The spacecraft, technically the Origins, Spectral Interpretation, Resource Identification, Security, Regolith Explorer (OSIRIS-REx) is orbiting the asteroid Bennu, a diamond-shaped chunk of space rock with a varying orbit that keeps it around 100 million miles (160 million kilometers) from Earth.
"Initial data from the approach phase show this object to have exceptional scientific value," said Dante Lauretta, the mission's principal investigator. "We can't wait to get to work studying and characterizing Bennu's rough and rugged surface to find out where the right spot is to collect the sample and bring it back to Earth."
"Today has been very exciting, but the true nail-biting moment will be the sample collection. The best times are ahead of us, so stay tuned. The exploration of Bennu has just begun, and we have a lifetime of adventure ahead of us."
NASA fires first shot in plan to bring a chunk of asteroid down to EarthREAD MORE
Bennu is thought to be a lump of rock from the earliest days of the Solar System. After a couple of flybys, OSIRIS-REx will settle into a steady orbit a few miles above the surface.

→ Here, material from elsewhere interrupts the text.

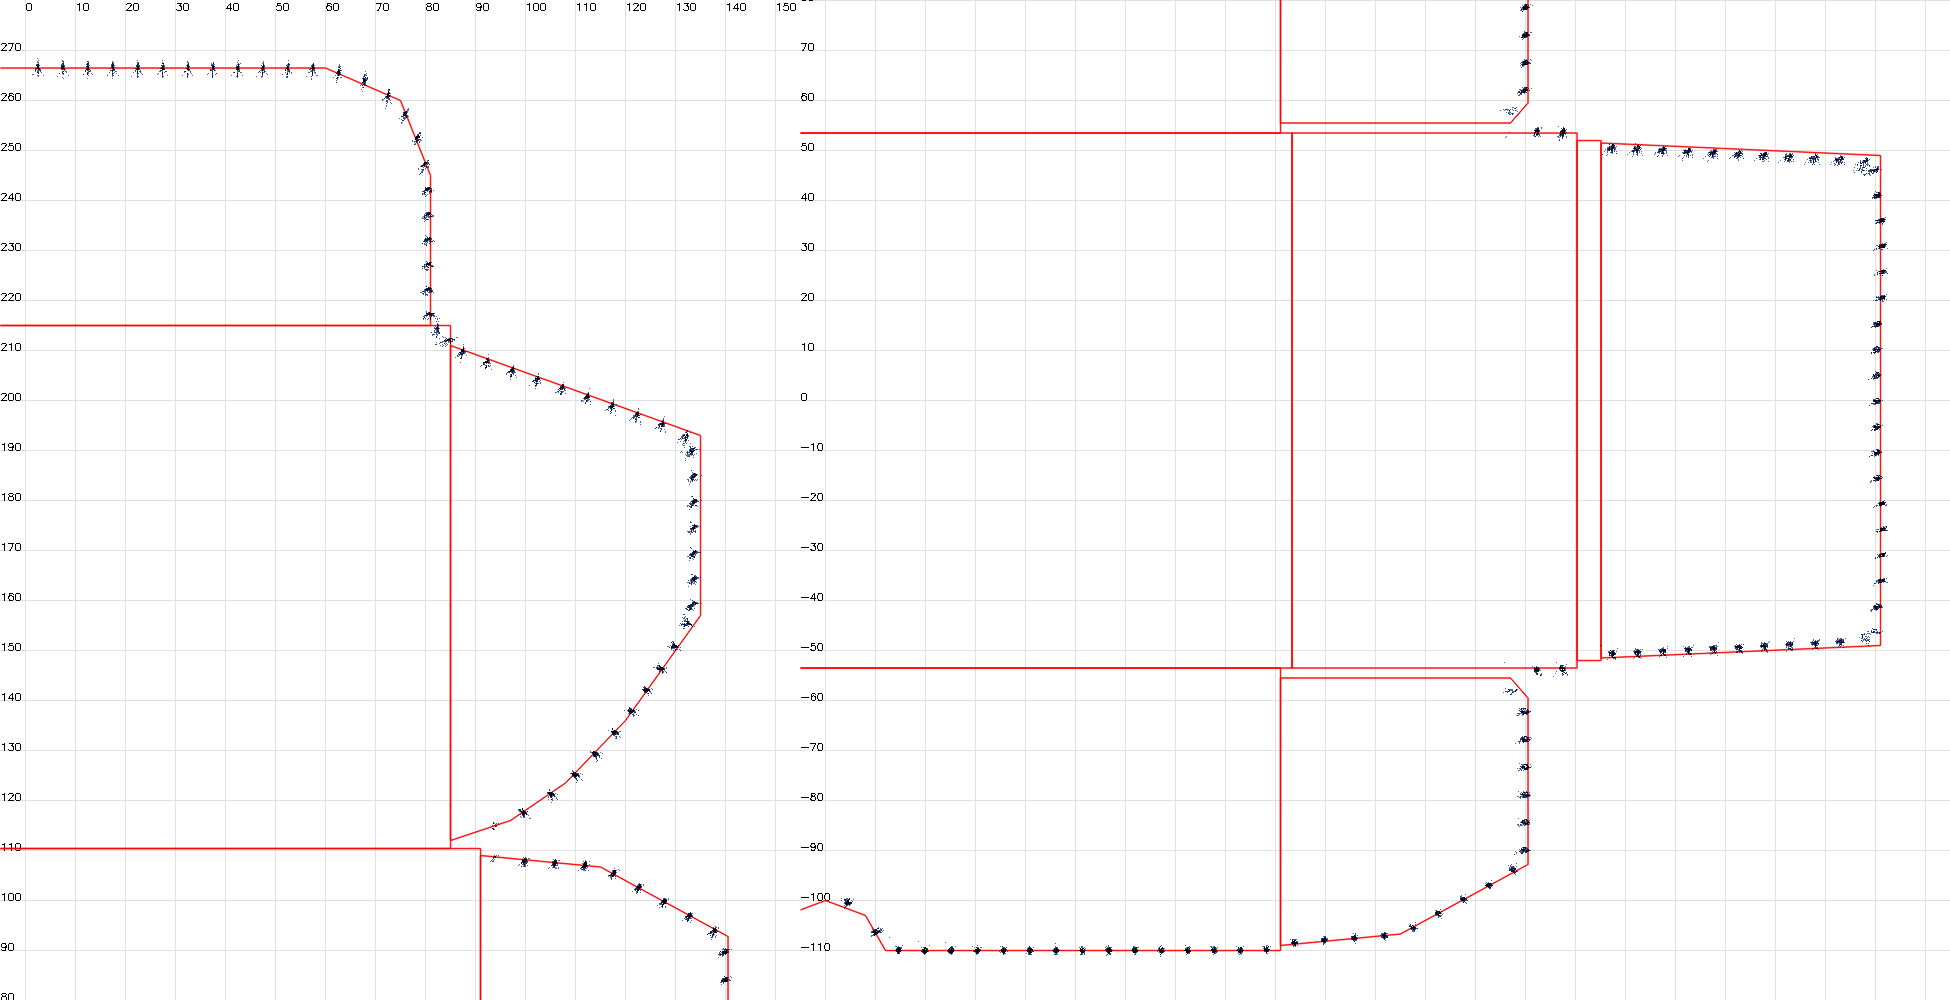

It will spend the next 505 days circling the asteroid and scanning it with cameras, LIDAR and spectrographs to try and find out as much information as possible about its composition.
The asteroid is of particular interest to NASA because it may contain water and clays from the protoplasmic disc that formed the Sun and the planets in our Solar System. So, once it has picked the likeliest spot and safest place to find some of these materials, the spacecraft will extend the Touch-And-Go Sample Acquisition Mechanism (TAGSAM) – a 3.35-meter (11 ft) robotic arm – and grab a handful of matter from the surface.
Once that's done, and assuming OSIRIS-REx doesn't hit the surface, the spacecraft will begin the long voyage back to Earth. It's expected to arrive on September 2023 and the sealed sample contained will reenter the atmosphere using a heat shield and float back to scientists via parachute into the Utah desert.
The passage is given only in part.